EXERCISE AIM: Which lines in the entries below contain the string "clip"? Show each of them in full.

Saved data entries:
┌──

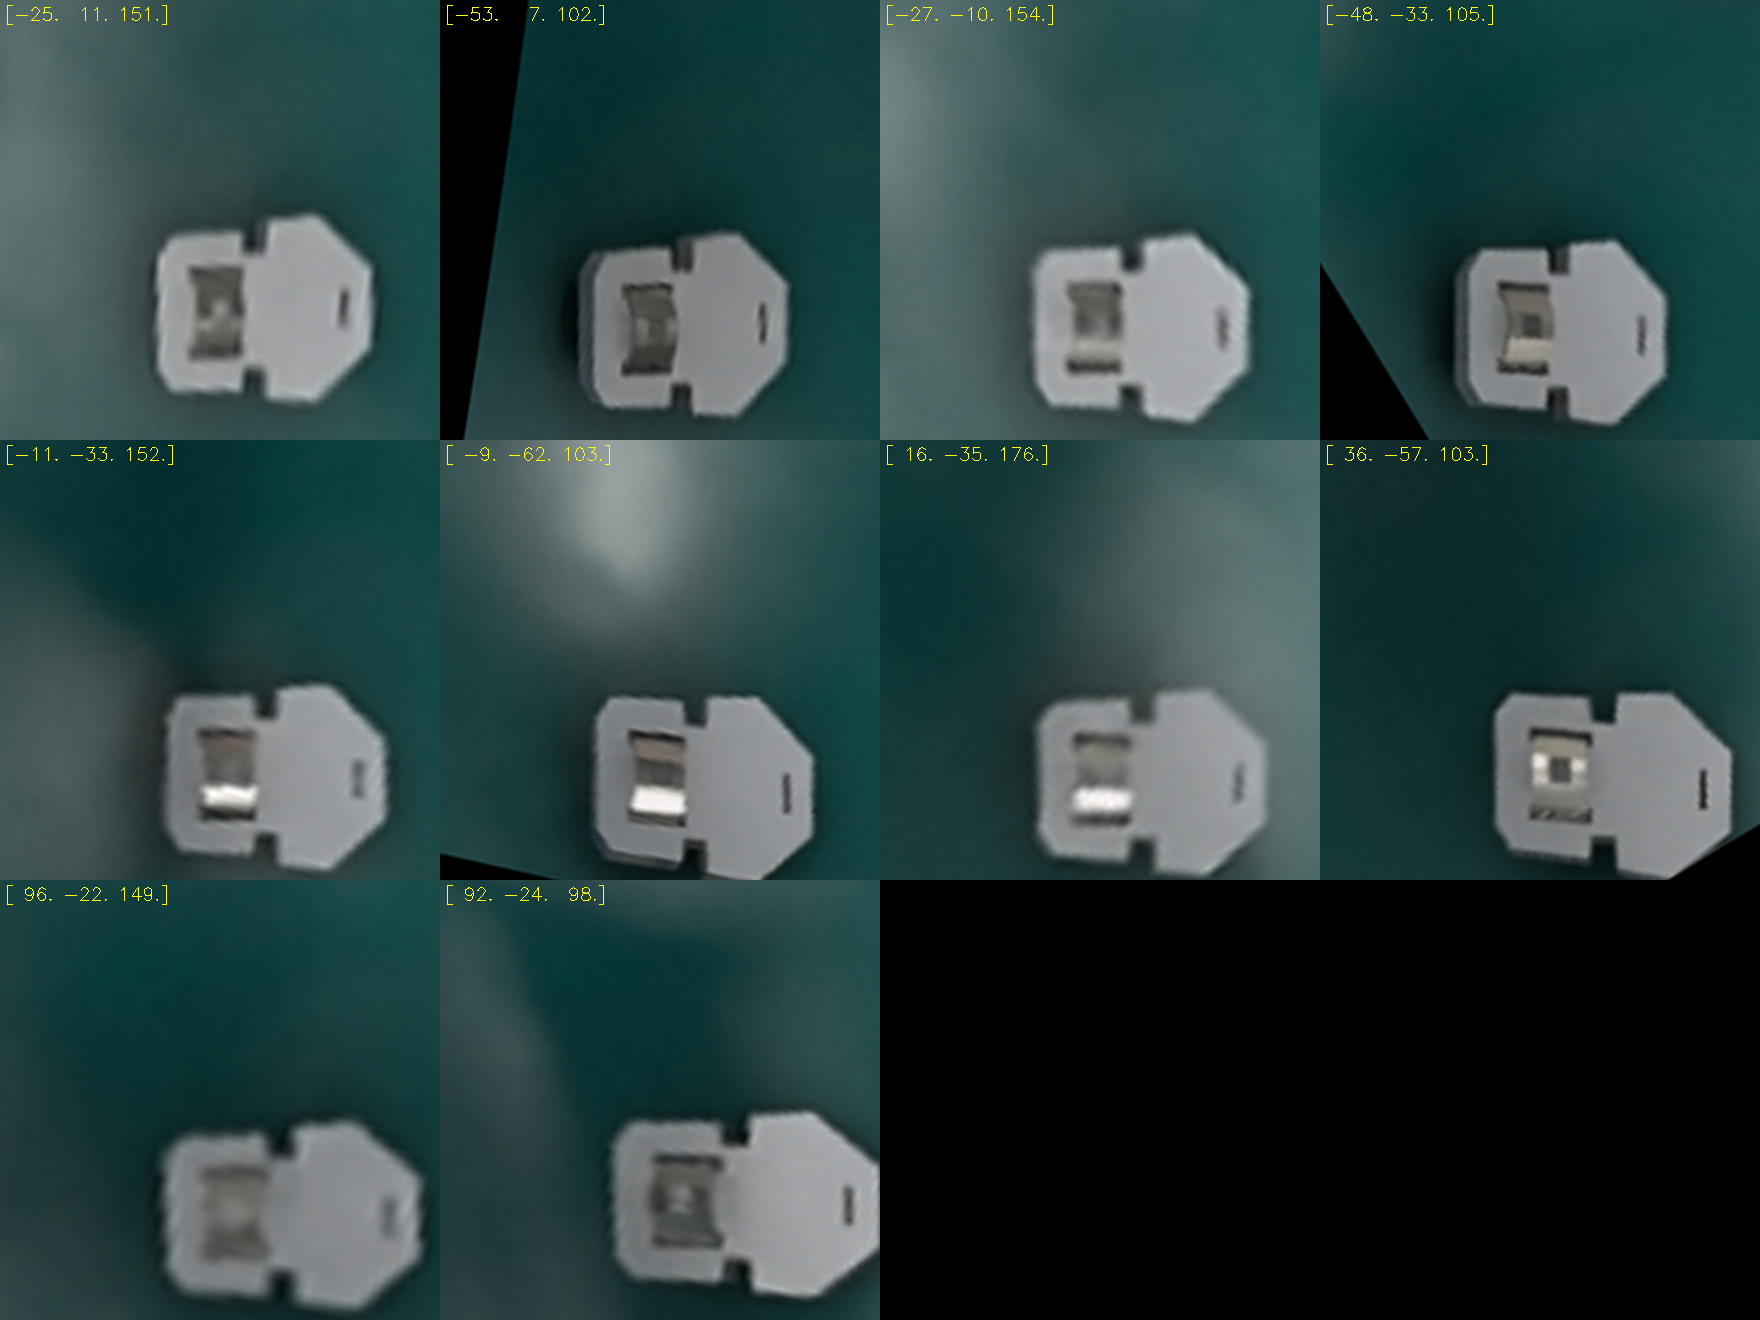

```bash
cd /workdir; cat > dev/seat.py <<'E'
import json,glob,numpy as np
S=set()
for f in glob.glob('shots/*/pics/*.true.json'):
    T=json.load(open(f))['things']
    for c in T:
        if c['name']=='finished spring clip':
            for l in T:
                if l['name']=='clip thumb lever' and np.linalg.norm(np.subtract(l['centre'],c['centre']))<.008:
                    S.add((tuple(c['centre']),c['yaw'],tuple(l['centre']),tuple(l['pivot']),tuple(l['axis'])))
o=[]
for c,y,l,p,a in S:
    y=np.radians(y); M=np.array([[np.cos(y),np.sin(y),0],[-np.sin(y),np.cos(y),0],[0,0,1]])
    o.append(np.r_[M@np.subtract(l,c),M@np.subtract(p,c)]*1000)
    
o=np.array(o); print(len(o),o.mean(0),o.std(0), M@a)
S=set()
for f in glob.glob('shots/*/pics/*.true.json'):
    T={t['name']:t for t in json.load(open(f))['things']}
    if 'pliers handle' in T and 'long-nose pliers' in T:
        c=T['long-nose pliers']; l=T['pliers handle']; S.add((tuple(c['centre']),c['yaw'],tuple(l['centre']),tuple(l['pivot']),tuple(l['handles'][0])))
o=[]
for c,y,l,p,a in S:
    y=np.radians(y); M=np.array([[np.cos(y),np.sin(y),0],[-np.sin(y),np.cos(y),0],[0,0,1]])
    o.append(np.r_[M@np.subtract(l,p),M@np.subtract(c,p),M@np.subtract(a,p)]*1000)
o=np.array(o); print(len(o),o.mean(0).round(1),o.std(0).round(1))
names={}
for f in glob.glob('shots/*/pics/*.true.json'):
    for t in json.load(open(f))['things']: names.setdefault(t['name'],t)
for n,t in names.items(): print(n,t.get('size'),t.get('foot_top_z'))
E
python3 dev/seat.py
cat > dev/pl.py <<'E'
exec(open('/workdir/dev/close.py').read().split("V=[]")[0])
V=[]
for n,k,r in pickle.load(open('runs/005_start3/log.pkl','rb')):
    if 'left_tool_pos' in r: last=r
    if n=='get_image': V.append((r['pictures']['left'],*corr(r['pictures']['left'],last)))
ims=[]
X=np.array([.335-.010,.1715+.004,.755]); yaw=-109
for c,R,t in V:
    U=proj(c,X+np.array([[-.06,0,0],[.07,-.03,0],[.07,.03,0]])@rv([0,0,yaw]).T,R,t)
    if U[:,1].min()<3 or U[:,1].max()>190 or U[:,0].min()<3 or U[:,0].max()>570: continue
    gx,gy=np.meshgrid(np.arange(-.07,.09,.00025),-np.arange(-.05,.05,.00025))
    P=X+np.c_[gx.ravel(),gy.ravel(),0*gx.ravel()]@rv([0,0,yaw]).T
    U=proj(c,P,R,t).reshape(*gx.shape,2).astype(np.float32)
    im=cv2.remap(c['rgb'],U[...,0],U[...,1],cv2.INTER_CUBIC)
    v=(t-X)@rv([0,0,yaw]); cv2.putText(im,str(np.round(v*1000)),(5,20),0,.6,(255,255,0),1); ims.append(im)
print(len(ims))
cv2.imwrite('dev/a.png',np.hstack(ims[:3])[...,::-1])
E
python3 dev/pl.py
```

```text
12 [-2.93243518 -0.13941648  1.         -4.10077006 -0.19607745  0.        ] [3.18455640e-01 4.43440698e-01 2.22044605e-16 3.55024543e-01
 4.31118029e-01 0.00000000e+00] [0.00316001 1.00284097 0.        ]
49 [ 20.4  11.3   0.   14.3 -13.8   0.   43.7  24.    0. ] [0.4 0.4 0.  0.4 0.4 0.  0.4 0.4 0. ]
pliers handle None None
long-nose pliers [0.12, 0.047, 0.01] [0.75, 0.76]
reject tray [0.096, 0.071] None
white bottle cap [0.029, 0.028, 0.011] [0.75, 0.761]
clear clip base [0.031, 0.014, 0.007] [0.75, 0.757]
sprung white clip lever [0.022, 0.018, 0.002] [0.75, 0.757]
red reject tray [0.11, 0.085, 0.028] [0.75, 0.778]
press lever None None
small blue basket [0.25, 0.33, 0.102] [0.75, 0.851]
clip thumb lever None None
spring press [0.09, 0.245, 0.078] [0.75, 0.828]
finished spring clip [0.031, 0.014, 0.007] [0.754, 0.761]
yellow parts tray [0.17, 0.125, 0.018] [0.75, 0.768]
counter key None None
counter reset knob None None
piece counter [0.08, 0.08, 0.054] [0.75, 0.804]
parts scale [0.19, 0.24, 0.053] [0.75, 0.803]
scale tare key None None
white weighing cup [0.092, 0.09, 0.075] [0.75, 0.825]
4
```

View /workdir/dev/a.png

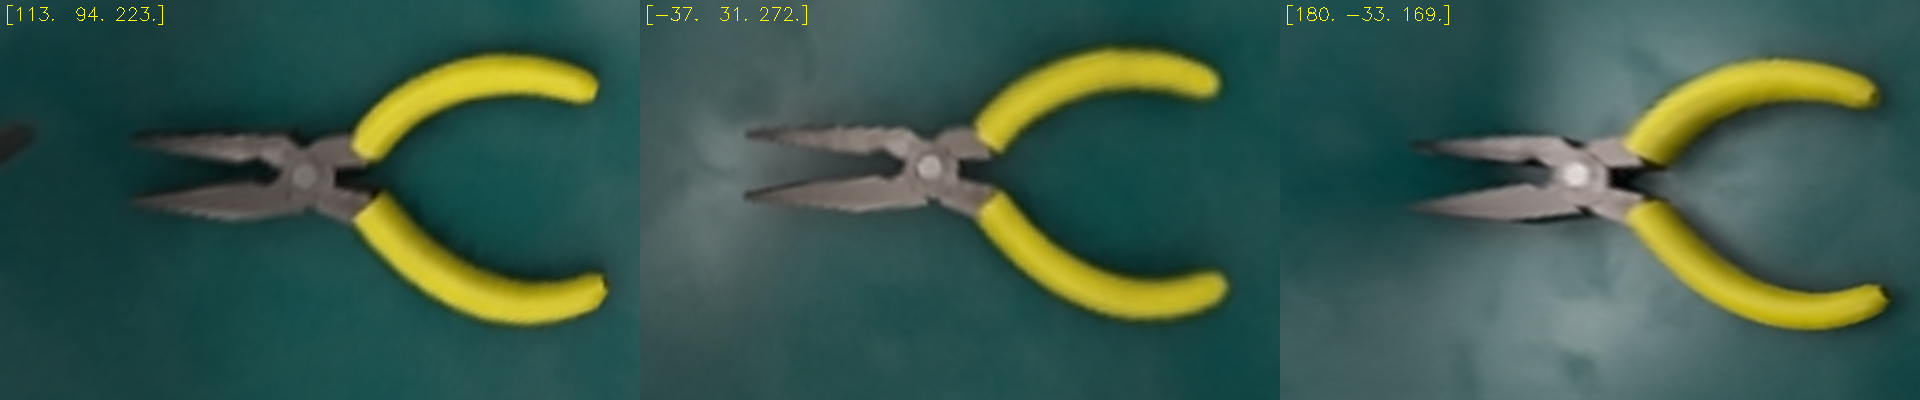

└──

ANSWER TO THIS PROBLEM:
        if c['name']=='finished spring clip':
                if l['name']=='clip thumb lever' and np.linalg.norm(np.subtract(l['centre'],c['centre']))<.008:
clear clip base [0.031, 0.014, 0.007] [0.75, 0.757]
sprung white clip lever [0.022, 0.018, 0.002] [0.75, 0.757]
clip thumb lever None None
finished spring clip [0.031, 0.014, 0.007] [0.754, 0.761]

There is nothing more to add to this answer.